Ik was Harry compleet vergeten! Ik had aanvankelijk niet veel zin om het opnieuw op te diepen. Misschien was ik door de negatieve reacties uit het buitenland toch gaan twijfelen aan het verhaal. Het voelde ook wat als een nederlaag om terug te grijpen naar een oud verhaal terwijl ik er niet in slaagde iets nieuws te bedenken. Op een avond klikte ik de PDF dan toch open. Ik durfde nauwelijks te kijken. Ik schrok hoezeer mijn stijl doorheen de jaren veranderd was, maar vond het verhaal nog steeds goed. Véél beter dan de andere ideeën waar ik aan werkte.
Toevallig hadden we dat jaar net een nieuwe poes gekocht, ‘Billy’ genaamd, een Ragdoll ras kat. Plots zag ik wat het verhaal nog miste. Harry moest een echte huiskat worden die altijd binnen zit om het contrast met die straatkatten groter te maken. Dat nieuwe inzicht maakte me weer enthousiast! Querido had geen problemen met de lengte van het boek. Het verhaal is bijna hetzelfde gebleven, maar de tekeningen zijn helemaal anders geworden.

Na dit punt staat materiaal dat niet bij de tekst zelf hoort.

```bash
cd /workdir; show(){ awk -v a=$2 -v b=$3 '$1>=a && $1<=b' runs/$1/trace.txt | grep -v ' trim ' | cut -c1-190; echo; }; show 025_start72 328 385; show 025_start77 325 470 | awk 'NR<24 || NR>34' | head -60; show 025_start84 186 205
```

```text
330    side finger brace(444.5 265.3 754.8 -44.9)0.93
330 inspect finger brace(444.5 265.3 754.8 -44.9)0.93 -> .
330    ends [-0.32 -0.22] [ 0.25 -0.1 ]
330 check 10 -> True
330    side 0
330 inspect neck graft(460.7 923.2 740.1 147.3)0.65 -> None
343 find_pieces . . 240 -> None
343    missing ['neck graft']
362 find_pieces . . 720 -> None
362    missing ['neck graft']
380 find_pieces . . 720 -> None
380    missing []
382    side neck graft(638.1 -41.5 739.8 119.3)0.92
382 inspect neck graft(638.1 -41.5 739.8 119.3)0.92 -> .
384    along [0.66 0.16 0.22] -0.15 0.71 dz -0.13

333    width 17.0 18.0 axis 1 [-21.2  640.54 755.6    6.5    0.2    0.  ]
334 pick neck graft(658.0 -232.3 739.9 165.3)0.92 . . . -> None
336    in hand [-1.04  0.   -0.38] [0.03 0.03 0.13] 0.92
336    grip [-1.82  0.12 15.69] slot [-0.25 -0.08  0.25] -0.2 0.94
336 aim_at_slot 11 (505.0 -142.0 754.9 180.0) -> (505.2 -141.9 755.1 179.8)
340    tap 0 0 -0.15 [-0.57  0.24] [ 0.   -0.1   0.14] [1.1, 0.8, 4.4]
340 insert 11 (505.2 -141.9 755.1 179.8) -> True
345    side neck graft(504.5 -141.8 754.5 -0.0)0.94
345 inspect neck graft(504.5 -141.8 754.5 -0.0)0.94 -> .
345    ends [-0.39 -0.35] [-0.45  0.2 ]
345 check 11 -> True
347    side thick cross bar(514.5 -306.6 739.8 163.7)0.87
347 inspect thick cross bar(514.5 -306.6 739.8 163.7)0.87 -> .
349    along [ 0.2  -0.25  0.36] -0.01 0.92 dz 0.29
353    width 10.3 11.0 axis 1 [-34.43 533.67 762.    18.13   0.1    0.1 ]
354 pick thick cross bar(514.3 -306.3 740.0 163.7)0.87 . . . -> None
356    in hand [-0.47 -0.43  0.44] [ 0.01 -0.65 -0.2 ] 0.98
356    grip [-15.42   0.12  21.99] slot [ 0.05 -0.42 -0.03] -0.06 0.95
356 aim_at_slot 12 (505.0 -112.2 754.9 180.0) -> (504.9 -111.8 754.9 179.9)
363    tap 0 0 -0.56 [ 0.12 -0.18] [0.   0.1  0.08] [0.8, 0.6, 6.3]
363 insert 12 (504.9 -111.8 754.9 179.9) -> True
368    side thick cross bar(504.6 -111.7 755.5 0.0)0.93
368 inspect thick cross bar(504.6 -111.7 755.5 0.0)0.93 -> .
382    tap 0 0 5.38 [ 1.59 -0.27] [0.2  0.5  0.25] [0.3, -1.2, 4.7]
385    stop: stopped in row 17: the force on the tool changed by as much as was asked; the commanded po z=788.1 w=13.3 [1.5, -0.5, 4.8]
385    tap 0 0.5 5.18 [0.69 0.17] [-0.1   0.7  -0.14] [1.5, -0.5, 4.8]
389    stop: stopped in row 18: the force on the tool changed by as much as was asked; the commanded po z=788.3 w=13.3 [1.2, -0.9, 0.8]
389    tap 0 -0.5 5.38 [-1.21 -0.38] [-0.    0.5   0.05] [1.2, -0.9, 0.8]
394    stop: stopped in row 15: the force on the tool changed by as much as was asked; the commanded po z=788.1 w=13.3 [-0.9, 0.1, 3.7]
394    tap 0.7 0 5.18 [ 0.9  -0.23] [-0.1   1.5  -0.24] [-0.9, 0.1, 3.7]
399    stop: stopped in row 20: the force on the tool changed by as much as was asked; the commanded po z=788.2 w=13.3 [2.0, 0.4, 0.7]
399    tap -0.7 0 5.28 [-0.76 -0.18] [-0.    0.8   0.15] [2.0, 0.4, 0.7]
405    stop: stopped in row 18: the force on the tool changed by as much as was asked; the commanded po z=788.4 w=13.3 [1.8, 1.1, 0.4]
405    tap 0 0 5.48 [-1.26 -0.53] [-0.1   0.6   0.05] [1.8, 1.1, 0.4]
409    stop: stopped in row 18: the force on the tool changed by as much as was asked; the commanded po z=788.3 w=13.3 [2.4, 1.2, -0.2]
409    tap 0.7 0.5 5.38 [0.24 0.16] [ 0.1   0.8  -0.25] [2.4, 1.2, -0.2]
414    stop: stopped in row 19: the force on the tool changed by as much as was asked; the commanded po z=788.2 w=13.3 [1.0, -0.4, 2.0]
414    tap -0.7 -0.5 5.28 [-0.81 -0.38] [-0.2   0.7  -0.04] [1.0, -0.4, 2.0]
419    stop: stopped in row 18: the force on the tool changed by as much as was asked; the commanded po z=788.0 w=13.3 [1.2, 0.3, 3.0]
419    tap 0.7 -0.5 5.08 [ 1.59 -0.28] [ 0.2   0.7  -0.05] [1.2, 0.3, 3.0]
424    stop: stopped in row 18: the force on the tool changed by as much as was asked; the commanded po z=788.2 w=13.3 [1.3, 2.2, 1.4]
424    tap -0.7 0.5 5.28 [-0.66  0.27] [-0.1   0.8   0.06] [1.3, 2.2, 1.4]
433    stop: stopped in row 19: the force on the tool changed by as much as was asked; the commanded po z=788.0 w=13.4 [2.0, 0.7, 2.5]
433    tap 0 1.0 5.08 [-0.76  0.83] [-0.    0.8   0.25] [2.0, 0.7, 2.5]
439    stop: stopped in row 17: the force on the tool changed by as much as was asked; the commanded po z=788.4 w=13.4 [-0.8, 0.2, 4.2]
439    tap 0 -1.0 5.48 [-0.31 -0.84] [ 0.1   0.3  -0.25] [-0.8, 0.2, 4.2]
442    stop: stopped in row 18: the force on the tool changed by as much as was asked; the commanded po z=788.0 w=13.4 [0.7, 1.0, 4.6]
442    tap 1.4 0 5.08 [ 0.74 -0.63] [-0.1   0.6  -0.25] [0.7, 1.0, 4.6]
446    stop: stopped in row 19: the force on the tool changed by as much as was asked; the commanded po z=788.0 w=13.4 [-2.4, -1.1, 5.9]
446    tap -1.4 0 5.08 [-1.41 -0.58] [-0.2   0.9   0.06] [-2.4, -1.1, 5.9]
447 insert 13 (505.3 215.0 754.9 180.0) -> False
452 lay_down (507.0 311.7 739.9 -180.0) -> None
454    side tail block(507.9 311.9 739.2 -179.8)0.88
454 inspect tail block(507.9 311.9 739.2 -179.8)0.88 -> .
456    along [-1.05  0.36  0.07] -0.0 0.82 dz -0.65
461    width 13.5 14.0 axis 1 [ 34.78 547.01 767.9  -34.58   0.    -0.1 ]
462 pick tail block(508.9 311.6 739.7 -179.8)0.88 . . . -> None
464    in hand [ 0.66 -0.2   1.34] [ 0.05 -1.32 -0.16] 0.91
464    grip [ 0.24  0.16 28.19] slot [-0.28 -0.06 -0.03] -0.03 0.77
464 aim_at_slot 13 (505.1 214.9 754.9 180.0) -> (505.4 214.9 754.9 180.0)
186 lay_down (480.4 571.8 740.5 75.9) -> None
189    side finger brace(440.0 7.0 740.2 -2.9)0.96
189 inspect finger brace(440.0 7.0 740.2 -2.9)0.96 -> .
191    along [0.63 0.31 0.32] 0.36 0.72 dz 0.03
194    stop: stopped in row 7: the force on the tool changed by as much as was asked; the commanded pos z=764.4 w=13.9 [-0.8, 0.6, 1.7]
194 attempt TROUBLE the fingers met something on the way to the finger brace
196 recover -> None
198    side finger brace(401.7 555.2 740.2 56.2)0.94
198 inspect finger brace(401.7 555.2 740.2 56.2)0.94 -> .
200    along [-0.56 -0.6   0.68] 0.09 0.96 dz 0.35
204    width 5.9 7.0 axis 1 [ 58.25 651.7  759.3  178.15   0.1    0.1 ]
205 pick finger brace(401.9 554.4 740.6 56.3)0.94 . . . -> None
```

Intussen is het boek in 10 talen vertaald, en is het verkozen tot prentenboek van het jaar 2019. Ik zal Belle eeuwig dankbaar zijn!
Kun je wat inhoudelijk nog wat meer vertellen over “Een huis voor Harry”?
Inhoudelijk zijn er altijd wel parallellen te trekken met mijn eigen leven. Mijn boeken staan dicht bij me, denk ik. Ze belichten verschillende aspecten van mijn fascinaties, leven, jeugd.
Zo is Garage Gust een ode aan mijn ooms (die een garage hadden, net als Gust kon één van hen geen auto rijden) en aan mijn jeugd waar ik, meer nog dan tekenen, vooral aan het knutselen, uitvinden en bouwen was.
Harry staat ook dicht bij me. Net als Harry zit ik ook liefst van al binnen. Ik ben eerder verlegen en moet soms verplicht worden om naar buiten te gaan. In die grote mensenwereld loop ik ook verloren. Ik wilde heel graag vertellen dat het belangrijk is om soms eens verloren te lopen. Je ziet nieuwe dingen, ontmoet anderen, maakt vrienden, en je leert altijd wat nieuws. In het begin van het boek is enkel Harry op de prent te zien. Op het einde zit zijn hele dak vol. Uit de tekst blijkt ook dat hij morgen weer naar buiten zal gaan. Als we de wereld in trekken en anderen ontmoeten, dan verandert er iets.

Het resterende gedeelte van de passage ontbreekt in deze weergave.